It’s estimated that humanity, and its descendants,  have claimed over a million star systems   and sometime around the 30th millenia, those  settlers around other stars finally came   to outnumber those who dwelt around the  vast Dyson Swarm and Deep Space Habitats   of humanity’s original solar system, which  itself contains over a trillion sovereign   nations. It is estimated that at any given moment  in Humanity’s birth system, there are 200 million   wars going on, and that 3 million people die  every single second throughout those war fronts,   roughly 100 trillion people a year.
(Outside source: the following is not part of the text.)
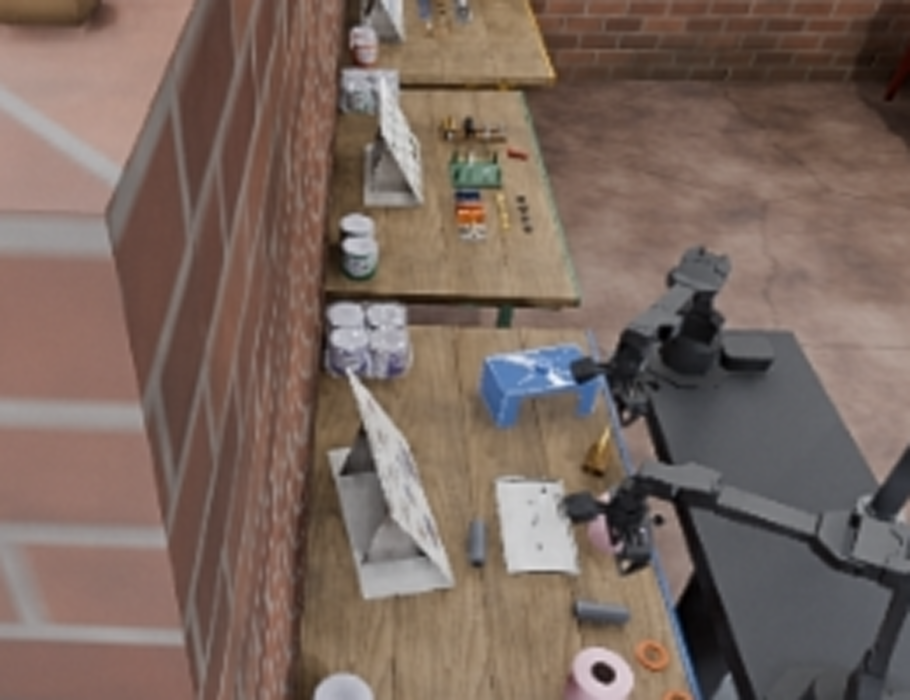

For  a given definition of the word ‘people’,   a term whose definition is often being disputed  and frequently is the reason for a given war.  Those disputes and others, claim three  times as many people every single hour   as were alive on the day the first person  stepped on the Moon, and more every day   than had ever lived in all of Earth’s history  before the first person was born off Earth.  Those figures don’t include any conflicts out  in Sol’s own Oort Cloud or any of the other star   systems, nor any of the post-material entities  and people living entirely in virtual realities   in most cases. It also doesn’t include a  lot of sub-sapient machines and creatures.  Many will point out that such massive numbers  of conflicts and casualties are fundamentally   a relative thing, that just because more  people die every minute than died during   humanity’s wars of the ancient industrial  age, doesn’t mean things are more violent.  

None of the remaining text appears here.